Cónal Creedon is a critically acclaimed novelist, playwright and documentary filmmaker. Many readers will already be familiar with him. I was not, until a writer friend, Norma, shared with me a CBC Radio Ideas special event from McGill University in Montreal. Writing in USA Review Of Books, Kate Robinson describes Creedon’s work this way:
“Creedon’s well-honed, multi-dimensional cast of characters, his vividly portrayed settings and interiors of 1970s and contemporary Cork, and his measured but lyrical prose nail every nuance of the story arc. The author has ripped open his Irish heart to spill this marvellous pastiche, a real-life creed that must be absorbed with one’s heart open wide to the pathos and poignancy of love lost and found, life lived and unlived, and spirituality bound to blind faith or soaring on the wings of perception.”

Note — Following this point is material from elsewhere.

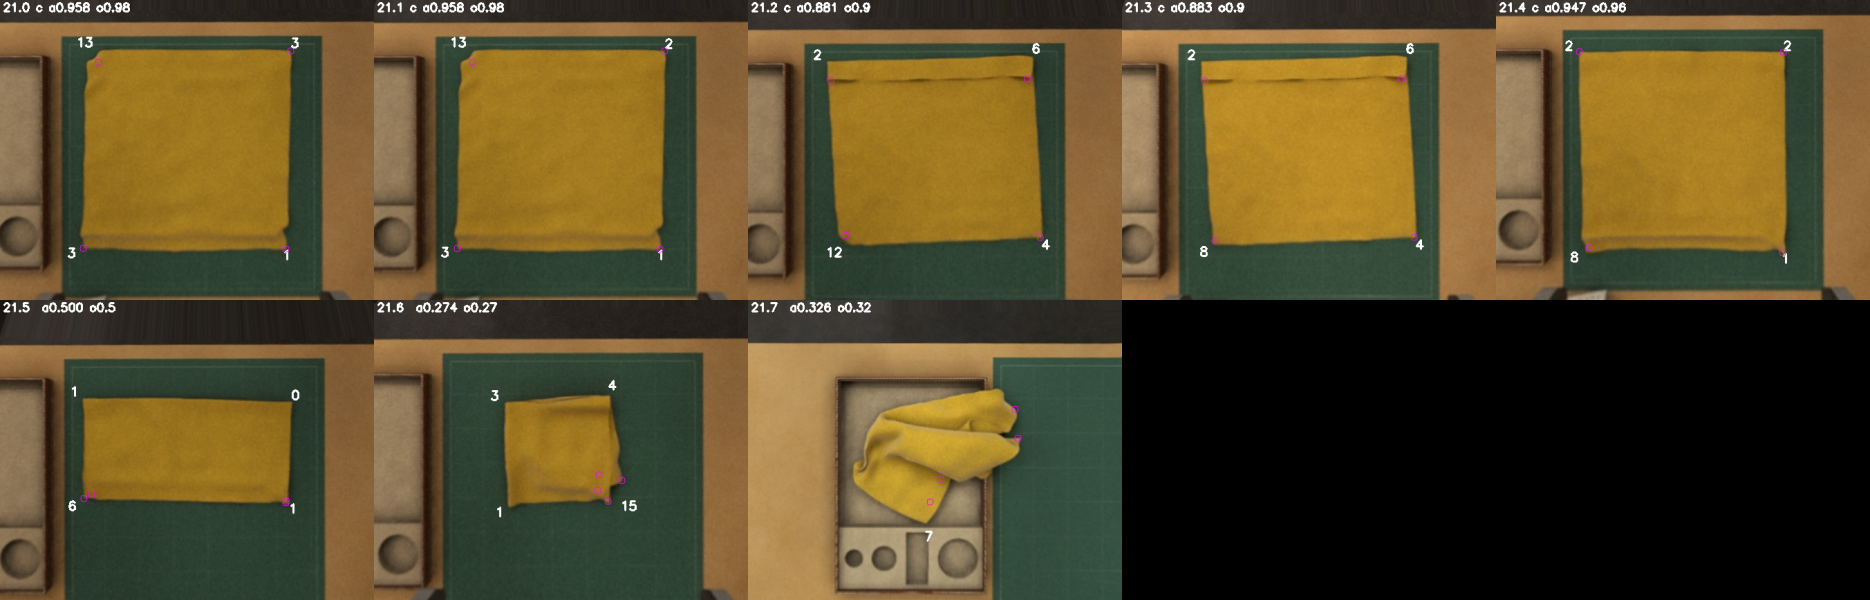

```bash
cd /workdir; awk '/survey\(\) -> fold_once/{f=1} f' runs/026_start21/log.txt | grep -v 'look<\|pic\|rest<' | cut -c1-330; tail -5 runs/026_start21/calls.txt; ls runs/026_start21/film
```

Clearly Creedon is a writer I need to read. Norma was kind enough to share her notes from the event where she drew inspiration for her own writing, and by extension, me for mine.
Creedon says he writes just because he’s a storyteller, and storytelling can manifest itself as writing; he measures his success as being able to do what he loves to do.
Now in retirement with flexible time on my hands, I find that writing is what I want to do. Earlier in life, my focus—even obsession—was classical organ music; later jazz; often photography. My profession and vocation has been and remains Christian ministry as an ordained Anglican priest. Since 2001 ecological justice study and advocacy has been my passion. As one seminary professor and many spiritual directors have suggested to me over th years, perhaps I could narrow my focus. Well, that doesn’t work; I just can’t do it. I am a life-long learner and constant intellectual and experiential explorer. And yes, with Creedon, I am a story-teller.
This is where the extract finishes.